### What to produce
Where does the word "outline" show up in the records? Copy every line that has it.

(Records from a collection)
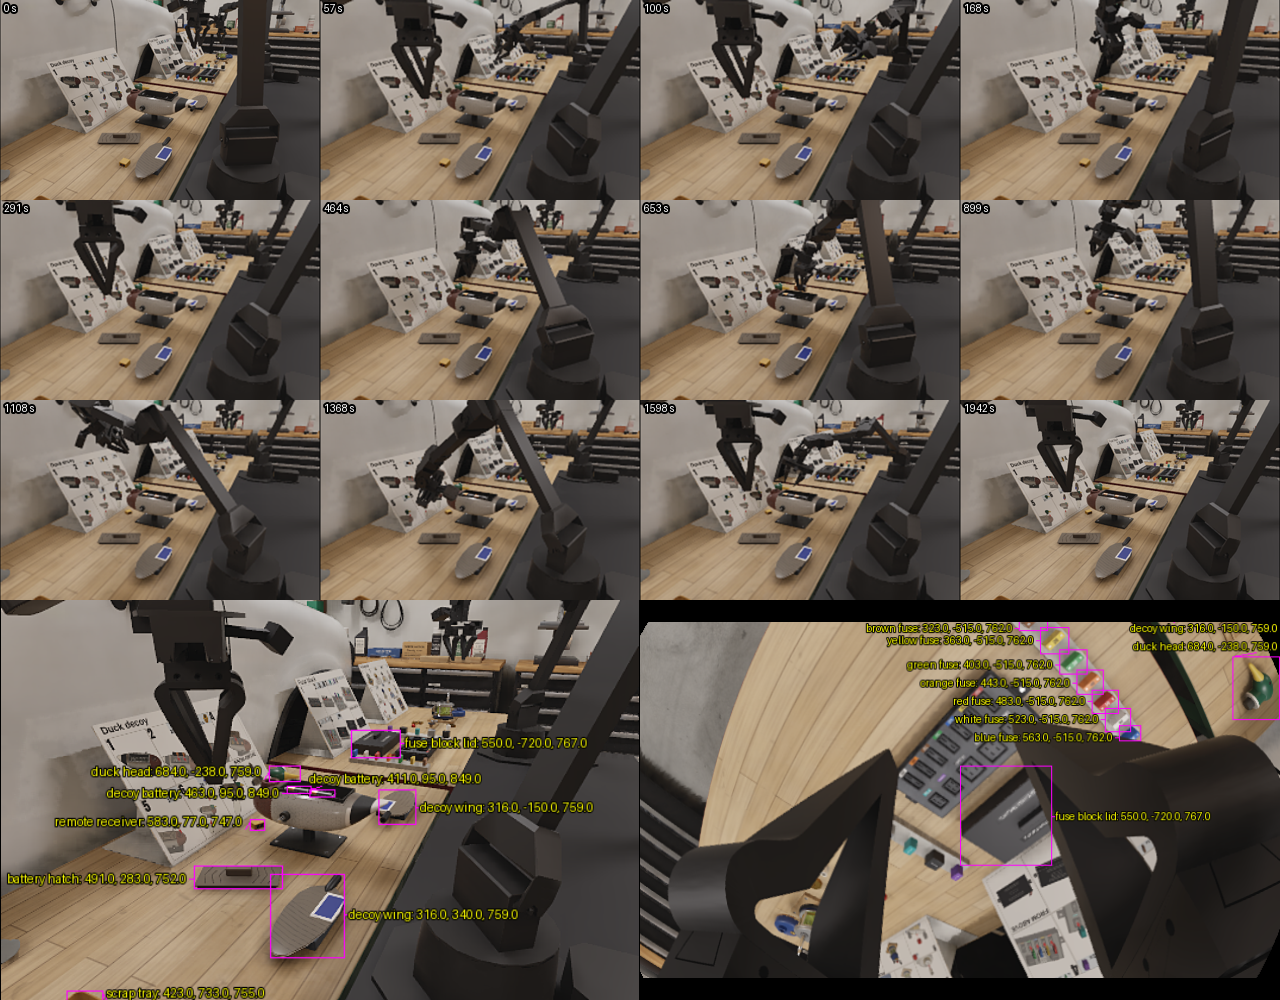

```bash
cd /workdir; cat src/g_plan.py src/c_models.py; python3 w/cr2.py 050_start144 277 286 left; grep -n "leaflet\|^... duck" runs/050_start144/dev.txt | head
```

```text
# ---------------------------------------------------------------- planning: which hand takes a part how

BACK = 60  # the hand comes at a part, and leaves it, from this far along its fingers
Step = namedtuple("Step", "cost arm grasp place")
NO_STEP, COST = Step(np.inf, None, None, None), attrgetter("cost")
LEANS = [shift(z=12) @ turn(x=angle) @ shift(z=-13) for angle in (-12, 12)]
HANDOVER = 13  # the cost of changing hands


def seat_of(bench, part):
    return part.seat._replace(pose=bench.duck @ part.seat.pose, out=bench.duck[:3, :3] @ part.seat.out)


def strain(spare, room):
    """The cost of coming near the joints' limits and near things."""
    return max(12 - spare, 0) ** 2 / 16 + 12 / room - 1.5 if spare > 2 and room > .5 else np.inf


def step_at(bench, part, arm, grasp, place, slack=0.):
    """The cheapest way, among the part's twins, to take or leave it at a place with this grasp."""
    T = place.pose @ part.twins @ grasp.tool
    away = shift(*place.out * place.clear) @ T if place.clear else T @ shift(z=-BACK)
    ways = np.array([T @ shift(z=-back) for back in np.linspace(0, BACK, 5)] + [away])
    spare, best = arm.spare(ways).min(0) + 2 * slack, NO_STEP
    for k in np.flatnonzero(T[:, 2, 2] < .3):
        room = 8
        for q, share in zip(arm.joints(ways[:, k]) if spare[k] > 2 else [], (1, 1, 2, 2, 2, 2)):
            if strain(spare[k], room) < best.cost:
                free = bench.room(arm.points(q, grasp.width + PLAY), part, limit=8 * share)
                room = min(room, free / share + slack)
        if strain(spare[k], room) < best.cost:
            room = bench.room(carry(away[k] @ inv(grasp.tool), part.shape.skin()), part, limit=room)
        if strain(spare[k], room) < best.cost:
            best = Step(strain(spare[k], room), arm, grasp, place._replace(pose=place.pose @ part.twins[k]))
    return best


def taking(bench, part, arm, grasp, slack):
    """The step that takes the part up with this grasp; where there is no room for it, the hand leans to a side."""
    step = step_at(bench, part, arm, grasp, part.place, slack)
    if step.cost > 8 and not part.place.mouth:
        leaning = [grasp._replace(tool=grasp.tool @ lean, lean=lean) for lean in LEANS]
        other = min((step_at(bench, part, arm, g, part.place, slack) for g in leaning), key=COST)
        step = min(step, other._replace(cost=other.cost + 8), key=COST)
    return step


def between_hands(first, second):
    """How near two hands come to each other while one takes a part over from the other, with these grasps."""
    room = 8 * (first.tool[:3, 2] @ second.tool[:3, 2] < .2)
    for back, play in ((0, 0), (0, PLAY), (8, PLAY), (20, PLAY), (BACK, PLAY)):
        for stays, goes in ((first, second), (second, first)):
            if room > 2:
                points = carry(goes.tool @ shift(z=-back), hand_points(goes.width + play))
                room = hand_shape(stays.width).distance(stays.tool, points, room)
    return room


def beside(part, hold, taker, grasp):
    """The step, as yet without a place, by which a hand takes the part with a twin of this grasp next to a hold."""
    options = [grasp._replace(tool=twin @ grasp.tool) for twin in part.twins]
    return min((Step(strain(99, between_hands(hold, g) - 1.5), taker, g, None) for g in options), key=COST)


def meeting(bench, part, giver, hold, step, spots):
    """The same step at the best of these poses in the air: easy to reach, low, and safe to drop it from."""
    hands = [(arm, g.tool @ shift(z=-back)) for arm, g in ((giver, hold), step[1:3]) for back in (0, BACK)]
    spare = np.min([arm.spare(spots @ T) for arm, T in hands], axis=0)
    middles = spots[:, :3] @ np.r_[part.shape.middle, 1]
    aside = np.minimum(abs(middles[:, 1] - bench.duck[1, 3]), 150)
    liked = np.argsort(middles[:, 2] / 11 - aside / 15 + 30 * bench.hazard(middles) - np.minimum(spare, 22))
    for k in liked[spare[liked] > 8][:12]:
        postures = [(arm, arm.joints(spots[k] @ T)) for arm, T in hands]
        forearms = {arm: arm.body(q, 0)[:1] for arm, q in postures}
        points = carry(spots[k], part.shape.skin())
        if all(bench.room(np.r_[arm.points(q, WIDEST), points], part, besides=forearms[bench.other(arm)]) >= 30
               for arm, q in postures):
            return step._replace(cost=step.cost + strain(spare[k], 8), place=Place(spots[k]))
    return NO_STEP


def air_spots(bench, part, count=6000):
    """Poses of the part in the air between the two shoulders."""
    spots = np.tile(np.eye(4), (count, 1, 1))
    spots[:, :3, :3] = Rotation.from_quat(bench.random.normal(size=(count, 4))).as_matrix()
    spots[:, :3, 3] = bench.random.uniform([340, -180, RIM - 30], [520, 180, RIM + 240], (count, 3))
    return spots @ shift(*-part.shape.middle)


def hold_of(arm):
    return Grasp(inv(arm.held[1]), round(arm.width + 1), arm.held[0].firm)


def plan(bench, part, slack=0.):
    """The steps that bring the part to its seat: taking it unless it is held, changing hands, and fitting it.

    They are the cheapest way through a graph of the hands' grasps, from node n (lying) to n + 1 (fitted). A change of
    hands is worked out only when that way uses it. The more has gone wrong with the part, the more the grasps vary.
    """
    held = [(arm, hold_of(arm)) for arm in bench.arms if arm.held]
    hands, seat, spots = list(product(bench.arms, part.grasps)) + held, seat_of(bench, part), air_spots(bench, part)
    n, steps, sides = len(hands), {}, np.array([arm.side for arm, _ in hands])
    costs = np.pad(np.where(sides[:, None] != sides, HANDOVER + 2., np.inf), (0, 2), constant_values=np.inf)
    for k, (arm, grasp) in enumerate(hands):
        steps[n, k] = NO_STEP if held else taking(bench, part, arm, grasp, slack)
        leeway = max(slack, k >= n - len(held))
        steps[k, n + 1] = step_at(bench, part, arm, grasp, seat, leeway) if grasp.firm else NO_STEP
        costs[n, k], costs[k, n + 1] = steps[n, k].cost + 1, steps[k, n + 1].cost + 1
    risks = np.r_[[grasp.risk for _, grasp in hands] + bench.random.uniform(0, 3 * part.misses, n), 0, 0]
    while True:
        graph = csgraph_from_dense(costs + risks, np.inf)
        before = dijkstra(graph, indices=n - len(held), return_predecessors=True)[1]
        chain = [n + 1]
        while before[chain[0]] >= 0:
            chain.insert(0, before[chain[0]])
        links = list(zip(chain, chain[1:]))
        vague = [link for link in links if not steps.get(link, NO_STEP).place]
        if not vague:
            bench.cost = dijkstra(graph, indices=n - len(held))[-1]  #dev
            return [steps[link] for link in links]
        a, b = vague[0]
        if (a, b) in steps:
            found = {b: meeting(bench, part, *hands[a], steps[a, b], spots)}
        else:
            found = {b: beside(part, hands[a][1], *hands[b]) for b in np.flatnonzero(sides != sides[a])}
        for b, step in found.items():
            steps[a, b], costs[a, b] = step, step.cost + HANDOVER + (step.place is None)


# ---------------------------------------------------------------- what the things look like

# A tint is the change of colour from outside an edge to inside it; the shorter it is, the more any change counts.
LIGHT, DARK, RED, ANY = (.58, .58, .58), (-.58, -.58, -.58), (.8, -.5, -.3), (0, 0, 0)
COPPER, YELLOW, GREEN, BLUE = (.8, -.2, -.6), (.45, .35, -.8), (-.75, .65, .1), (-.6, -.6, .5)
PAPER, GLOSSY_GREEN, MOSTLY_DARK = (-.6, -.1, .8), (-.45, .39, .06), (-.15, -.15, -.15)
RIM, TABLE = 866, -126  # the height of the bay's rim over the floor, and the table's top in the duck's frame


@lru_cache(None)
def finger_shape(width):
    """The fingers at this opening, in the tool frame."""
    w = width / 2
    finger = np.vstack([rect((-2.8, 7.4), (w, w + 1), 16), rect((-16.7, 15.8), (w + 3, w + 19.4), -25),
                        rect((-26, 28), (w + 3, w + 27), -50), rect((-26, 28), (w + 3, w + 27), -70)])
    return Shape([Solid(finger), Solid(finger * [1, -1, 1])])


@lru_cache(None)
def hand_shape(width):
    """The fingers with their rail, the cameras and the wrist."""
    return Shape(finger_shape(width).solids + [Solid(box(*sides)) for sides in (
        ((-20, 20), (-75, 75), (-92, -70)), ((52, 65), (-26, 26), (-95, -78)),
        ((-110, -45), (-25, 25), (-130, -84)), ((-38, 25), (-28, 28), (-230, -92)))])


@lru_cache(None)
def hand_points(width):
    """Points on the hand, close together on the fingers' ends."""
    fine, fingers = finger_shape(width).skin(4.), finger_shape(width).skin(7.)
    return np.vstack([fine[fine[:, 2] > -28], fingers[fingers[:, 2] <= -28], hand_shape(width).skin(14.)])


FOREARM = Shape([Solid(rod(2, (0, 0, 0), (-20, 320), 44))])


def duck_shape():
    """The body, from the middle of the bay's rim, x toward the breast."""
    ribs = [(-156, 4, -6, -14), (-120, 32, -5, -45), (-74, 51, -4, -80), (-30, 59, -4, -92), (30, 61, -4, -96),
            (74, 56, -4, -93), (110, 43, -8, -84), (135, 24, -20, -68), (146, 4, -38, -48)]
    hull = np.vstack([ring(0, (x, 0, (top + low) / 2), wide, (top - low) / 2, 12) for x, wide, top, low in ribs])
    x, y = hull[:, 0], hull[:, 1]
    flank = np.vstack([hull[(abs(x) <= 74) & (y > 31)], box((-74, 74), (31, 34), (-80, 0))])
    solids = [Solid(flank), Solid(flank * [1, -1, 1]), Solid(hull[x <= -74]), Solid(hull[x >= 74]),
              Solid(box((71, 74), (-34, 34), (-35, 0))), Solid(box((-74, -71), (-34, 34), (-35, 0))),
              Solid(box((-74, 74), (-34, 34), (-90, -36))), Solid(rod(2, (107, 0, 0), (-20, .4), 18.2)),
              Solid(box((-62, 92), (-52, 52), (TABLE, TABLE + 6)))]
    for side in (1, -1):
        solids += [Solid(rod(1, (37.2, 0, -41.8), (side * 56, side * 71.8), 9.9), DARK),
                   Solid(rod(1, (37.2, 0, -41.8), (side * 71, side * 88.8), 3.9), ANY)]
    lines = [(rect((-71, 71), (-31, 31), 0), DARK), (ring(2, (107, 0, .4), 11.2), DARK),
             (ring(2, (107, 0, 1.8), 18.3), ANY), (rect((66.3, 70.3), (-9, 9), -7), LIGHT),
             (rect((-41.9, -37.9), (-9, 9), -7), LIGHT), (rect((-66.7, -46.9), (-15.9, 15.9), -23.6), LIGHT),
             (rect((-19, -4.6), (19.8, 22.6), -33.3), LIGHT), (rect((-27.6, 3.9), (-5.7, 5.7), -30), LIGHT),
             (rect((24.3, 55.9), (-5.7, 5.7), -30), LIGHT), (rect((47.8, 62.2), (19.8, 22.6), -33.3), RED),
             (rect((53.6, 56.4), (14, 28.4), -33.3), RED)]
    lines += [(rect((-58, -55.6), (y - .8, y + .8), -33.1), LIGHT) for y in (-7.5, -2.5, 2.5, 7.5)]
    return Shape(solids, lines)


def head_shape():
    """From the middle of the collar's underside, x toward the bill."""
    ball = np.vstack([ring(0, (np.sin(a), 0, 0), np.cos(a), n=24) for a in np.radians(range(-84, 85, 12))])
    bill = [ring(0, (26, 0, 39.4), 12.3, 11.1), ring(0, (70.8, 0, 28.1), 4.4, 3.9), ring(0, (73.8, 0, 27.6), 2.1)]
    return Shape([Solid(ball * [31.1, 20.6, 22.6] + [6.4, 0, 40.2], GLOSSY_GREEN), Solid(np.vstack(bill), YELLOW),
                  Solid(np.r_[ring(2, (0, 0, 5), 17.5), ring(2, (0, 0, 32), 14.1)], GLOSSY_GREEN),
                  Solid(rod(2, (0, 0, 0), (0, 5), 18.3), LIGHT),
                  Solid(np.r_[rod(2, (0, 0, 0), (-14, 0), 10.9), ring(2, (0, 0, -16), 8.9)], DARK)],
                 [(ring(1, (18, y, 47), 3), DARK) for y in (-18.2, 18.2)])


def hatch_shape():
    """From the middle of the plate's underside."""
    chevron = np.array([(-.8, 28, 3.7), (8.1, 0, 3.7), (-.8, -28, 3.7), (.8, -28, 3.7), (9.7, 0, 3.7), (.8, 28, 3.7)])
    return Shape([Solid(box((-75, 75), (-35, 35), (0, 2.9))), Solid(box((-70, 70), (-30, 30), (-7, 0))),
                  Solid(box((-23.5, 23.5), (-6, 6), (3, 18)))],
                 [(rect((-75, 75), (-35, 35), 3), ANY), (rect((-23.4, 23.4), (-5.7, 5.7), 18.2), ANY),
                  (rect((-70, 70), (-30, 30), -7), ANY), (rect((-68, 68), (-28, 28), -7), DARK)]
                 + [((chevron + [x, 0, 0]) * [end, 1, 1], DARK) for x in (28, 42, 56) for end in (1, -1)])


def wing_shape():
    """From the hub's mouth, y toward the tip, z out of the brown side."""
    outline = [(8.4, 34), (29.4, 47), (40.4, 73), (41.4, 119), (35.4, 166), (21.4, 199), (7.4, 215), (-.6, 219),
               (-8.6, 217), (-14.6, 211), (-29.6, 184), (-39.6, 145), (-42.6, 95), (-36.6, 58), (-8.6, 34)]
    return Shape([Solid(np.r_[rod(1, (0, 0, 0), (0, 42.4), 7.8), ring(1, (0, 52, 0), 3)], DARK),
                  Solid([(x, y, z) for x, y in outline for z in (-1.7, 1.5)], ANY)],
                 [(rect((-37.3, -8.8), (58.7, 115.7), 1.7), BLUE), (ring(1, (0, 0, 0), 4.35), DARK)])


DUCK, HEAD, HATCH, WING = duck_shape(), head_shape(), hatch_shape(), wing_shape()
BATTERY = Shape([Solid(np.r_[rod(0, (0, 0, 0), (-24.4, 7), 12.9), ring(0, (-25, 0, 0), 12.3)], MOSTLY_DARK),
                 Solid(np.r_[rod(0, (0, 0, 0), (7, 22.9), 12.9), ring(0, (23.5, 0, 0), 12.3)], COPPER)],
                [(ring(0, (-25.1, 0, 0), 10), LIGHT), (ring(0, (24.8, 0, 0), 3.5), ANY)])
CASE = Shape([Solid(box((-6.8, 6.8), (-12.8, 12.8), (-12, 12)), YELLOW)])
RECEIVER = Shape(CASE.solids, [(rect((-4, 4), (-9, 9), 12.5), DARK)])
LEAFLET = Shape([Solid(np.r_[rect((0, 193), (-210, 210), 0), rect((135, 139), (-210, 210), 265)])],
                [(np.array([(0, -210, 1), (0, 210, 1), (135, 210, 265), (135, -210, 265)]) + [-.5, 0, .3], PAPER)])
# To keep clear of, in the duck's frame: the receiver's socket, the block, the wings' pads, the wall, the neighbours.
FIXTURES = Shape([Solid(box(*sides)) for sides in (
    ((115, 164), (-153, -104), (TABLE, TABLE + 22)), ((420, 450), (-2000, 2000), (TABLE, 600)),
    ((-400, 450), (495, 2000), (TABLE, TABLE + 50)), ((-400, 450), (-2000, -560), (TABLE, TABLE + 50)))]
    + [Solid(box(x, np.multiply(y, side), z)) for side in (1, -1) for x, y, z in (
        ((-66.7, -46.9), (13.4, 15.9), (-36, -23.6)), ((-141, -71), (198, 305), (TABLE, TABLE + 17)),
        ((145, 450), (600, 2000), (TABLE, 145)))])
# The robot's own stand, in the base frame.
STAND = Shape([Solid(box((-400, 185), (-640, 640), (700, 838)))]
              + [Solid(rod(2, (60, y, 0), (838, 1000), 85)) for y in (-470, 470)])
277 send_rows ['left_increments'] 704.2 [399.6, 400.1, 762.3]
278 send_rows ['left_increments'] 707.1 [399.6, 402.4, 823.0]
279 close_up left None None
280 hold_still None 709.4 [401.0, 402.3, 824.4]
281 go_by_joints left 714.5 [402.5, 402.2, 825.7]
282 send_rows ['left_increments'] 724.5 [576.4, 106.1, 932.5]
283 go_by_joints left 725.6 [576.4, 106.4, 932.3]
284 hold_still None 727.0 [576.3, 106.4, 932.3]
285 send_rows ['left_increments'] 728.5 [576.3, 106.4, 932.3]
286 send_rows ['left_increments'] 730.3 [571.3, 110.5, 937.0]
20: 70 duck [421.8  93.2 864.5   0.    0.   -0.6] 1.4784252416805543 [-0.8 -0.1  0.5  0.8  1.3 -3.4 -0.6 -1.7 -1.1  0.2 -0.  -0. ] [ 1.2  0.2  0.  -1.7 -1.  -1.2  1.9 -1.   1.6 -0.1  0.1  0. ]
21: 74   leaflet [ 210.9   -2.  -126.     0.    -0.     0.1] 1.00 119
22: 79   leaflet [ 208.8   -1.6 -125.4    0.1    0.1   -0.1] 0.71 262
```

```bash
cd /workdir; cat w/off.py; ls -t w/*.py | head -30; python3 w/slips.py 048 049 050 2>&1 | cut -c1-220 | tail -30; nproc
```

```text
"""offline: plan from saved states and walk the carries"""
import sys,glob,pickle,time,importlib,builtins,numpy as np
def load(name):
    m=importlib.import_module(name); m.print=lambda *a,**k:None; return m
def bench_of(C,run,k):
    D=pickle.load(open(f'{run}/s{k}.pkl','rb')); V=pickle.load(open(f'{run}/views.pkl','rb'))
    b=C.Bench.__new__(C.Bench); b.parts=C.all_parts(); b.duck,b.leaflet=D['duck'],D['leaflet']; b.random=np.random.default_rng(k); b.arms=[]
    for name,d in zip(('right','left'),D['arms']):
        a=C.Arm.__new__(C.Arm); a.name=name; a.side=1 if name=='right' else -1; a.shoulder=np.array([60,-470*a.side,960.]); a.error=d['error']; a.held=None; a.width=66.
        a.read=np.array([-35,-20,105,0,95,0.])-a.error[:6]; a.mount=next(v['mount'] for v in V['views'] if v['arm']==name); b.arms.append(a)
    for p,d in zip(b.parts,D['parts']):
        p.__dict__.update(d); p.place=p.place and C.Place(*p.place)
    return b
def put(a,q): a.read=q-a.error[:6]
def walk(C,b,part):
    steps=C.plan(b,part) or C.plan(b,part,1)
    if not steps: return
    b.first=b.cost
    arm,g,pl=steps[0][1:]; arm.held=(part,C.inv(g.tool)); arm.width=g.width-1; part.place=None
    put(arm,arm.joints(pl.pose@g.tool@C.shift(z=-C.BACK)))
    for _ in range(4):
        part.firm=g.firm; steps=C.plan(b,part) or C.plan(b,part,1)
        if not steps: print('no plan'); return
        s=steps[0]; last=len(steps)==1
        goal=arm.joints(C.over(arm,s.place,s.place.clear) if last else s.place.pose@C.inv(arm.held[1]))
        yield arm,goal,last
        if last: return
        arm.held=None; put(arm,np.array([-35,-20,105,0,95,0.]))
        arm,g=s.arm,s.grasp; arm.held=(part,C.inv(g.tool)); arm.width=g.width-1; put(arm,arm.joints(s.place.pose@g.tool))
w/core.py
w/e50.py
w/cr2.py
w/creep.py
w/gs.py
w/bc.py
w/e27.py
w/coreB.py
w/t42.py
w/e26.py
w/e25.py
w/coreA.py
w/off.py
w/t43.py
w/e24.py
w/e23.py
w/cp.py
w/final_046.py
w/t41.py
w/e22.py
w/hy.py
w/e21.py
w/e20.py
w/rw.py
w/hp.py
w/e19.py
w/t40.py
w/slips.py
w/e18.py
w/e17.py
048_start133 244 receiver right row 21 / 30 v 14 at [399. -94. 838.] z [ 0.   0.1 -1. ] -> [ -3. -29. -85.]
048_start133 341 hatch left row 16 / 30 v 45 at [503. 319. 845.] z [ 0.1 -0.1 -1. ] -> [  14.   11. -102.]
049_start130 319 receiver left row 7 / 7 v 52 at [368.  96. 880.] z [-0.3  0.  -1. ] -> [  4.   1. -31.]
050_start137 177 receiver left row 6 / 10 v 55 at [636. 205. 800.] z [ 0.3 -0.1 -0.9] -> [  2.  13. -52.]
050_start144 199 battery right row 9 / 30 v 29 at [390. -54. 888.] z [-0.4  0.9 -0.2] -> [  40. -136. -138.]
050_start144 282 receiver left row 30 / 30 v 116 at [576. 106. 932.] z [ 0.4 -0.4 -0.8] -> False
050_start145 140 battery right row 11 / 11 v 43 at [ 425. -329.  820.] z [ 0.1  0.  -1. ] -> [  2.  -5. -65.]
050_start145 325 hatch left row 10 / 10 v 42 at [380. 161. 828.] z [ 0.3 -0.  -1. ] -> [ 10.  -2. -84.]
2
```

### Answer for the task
    outline = [(8.4, 34), (29.4, 47), (40.4, 73), (41.4, 119), (35.4, 166), (21.4, 199), (7.4, 215), (-.6, 219),
                  Solid([(x, y, z) for x, y in outline for z in (-1.7, 1.5)], ANY)],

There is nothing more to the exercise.